Problem 1: Big-O running times...

40 points

This homework is available on paper and you may not share this homework assignment with anyone outside of the class (it has solutions from previous assignments). You can get a copy of this part of the homework:

in class November 17th (Mon) -- not recommended
on Colleen's door (Olin 1280)

You will self report on the top of the homework when you completed the assignment, which we'll use to see if you completed the assignment on-time. If you indicate that you completed the assignment before the due date Tuesday 11:59pm, it will be considered "on-time." You can turn in this homework after the Tuesday due date:

in class November 17th (Mon) or November 19th (Wed)
under Colleen's door (Olin 1280) by Thursday November 20th (Thurs) by 4:30 (same deadline as the exam)

Problem 2: Sorting in Racket and Prolog

20 points

For this problem, you'll implement parts of the two "classical" sorting algorithms in both Racket and Prolog: selection sort and insertion sort. In each case, use the starter files sort.rkt and sort.pl.

Selection sort is the algorithm in which either the max or the min value is repeatedly found and removed from a list - and added to a new, sorted list in the appropriate order.
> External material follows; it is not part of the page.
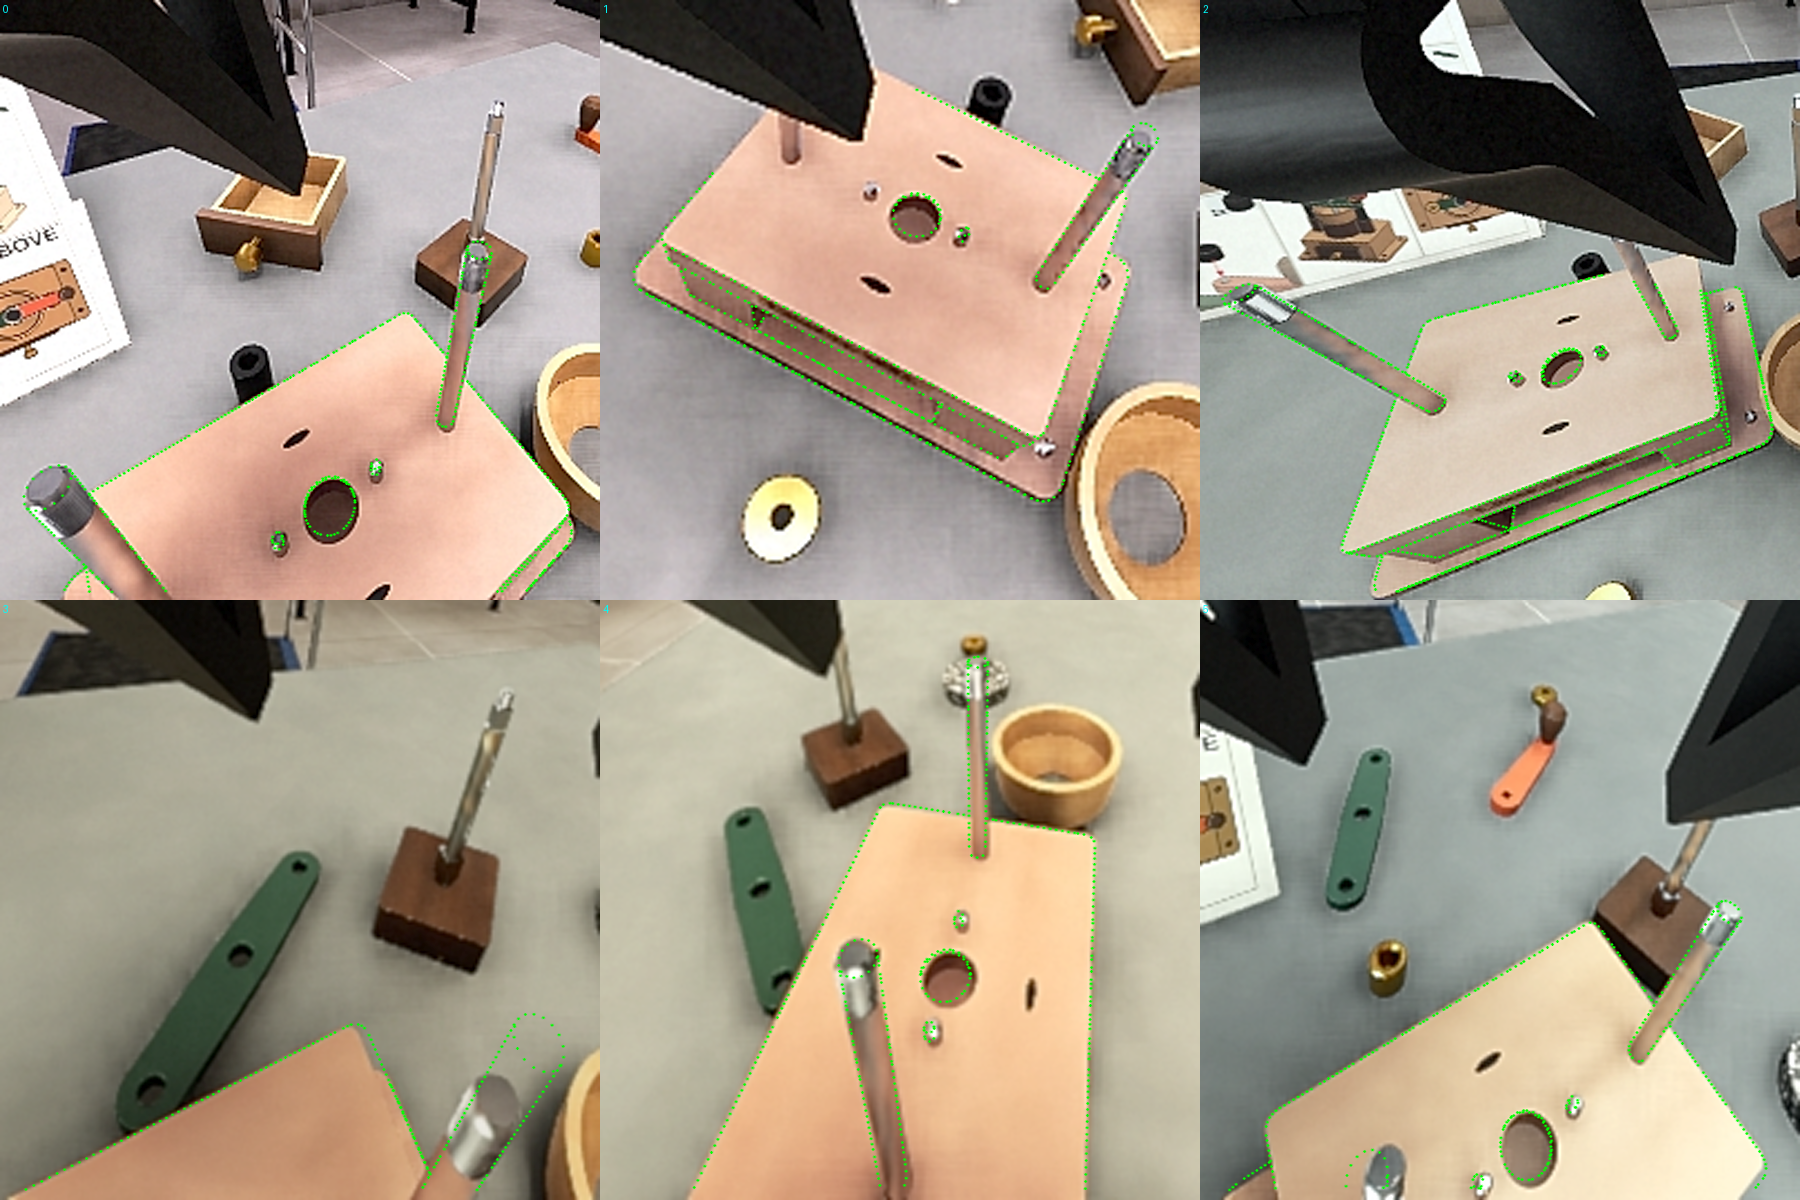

For this assignment, you'll implement minsort, i.e., the selection each time should be the minimum element.

Insertion sort is, in a sense, the dual approach: rather than find the correct next-element to place into the new list (as in minsort, above), the algorithm repeatedly removes the first element from the original list and inserts it into the growing sorted list in the right spot. In this case the work is done in that insertion step: getting the new element into the right place.

Each of these files has some scaffolding (to make sure that it's actually selection sort and insertion sort being implemented. Each also has a number of tests to check your sorting algorithms. Here are those starter files -you'll need to change the name of sort.txt to sort.pl:

sort.rkt
sort.txt - to change to sort.pl

Writing additional tests is welcome here (and always a good idea), but we will not be checking for those during the grading. Submit these files as sort.txt and sort.pl to the usual place in the submission system.

Problem 3: Minsort, Heapsort, and Bucketsort: Java

40 points

For this problem, you should use the starter file Sort.java that is linked here:

This file has a wrapper class named Sort. There, you'll implement the static methods minsort, heapsort, and bucketsort, which are O(N**2), O(NlogN), and O(N) sorting algorithms, respectively. Because they're static, they don't need you to create an Object of type Sort. Rather, they can simply be called as ordinary functions on arrays of integers. Each of the sorting algorithms is meant to sort in-place or "destructively," in the sense that the input array should be changed by the algorithm. It is completely OK to create a new array, sort the elements into it (in the appropriate way) and then copy them back into the input array.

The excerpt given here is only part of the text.